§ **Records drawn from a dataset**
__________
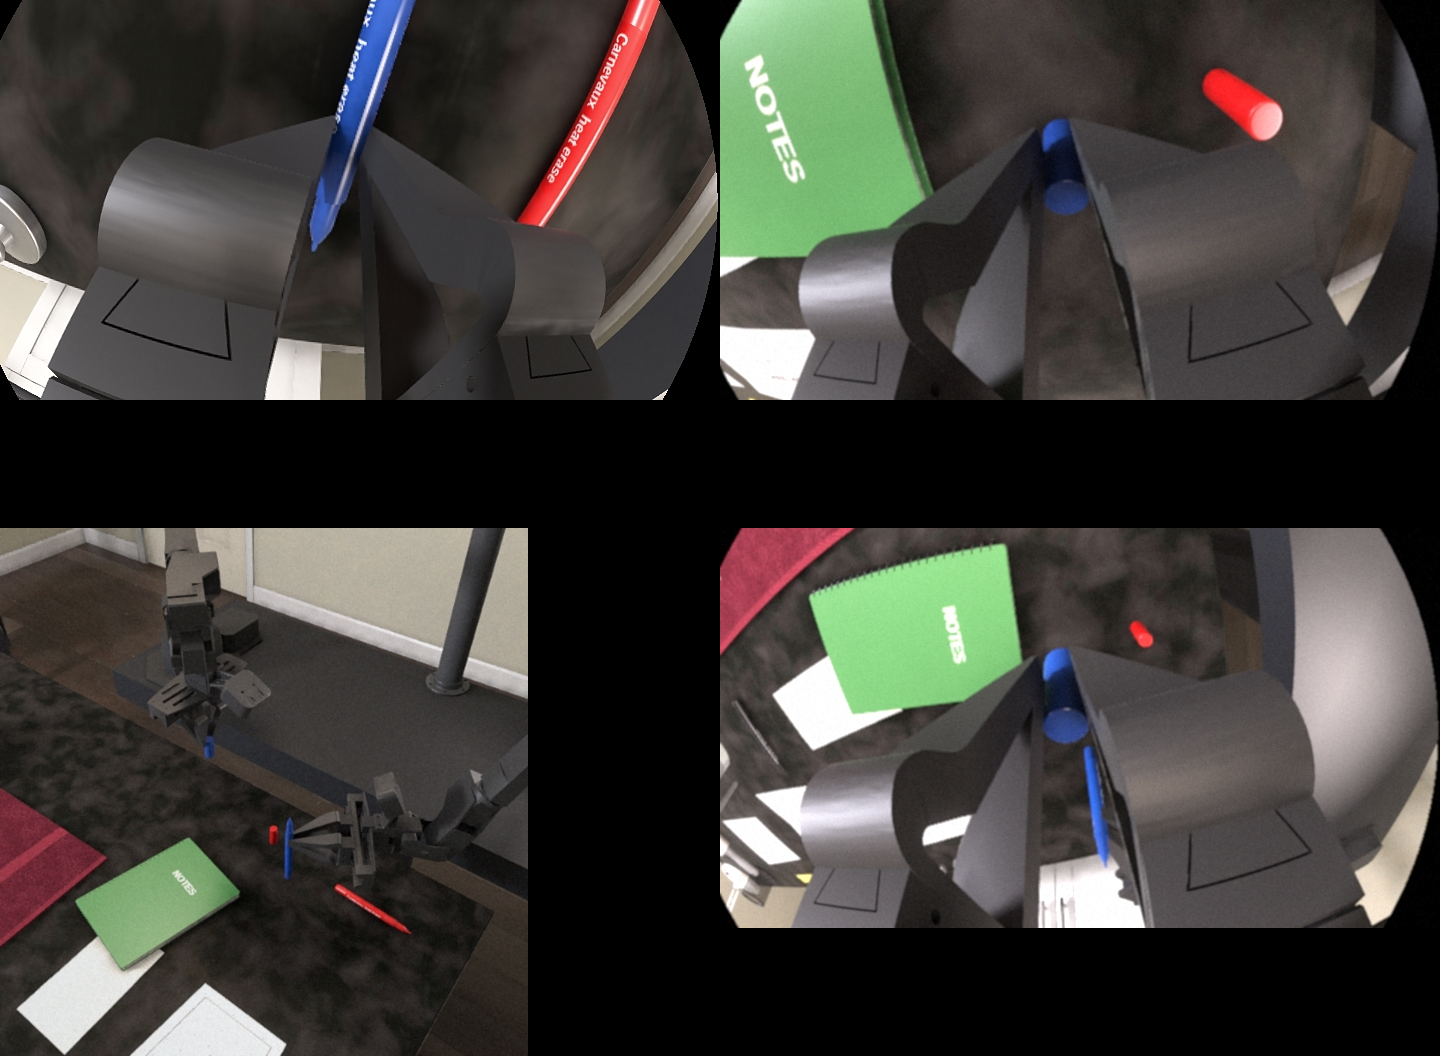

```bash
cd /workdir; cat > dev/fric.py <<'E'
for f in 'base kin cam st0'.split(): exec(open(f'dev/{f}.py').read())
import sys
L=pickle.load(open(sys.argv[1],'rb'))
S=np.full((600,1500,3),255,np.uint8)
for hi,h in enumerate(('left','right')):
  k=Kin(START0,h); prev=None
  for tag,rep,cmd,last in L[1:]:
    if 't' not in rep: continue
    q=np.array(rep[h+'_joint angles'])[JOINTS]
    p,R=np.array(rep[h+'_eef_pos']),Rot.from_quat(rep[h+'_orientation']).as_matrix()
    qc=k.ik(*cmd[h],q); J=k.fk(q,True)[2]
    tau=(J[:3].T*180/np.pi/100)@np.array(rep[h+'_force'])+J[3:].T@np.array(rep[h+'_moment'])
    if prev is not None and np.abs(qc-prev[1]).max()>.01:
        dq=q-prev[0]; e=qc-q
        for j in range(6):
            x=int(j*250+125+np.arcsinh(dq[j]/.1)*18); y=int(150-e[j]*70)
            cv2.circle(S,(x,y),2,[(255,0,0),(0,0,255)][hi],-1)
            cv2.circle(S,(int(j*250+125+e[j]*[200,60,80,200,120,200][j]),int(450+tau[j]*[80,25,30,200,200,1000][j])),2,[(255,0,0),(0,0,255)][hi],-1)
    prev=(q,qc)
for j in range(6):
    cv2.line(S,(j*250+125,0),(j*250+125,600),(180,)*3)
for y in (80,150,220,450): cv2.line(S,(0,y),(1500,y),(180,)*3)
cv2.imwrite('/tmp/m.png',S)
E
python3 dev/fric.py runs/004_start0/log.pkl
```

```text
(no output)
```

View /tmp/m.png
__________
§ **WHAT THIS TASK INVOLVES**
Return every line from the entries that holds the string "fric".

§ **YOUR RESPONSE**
cd /workdir; cat > dev/fric.py <<'E'
python3 dev/fric.py runs/004_start0/log.pkl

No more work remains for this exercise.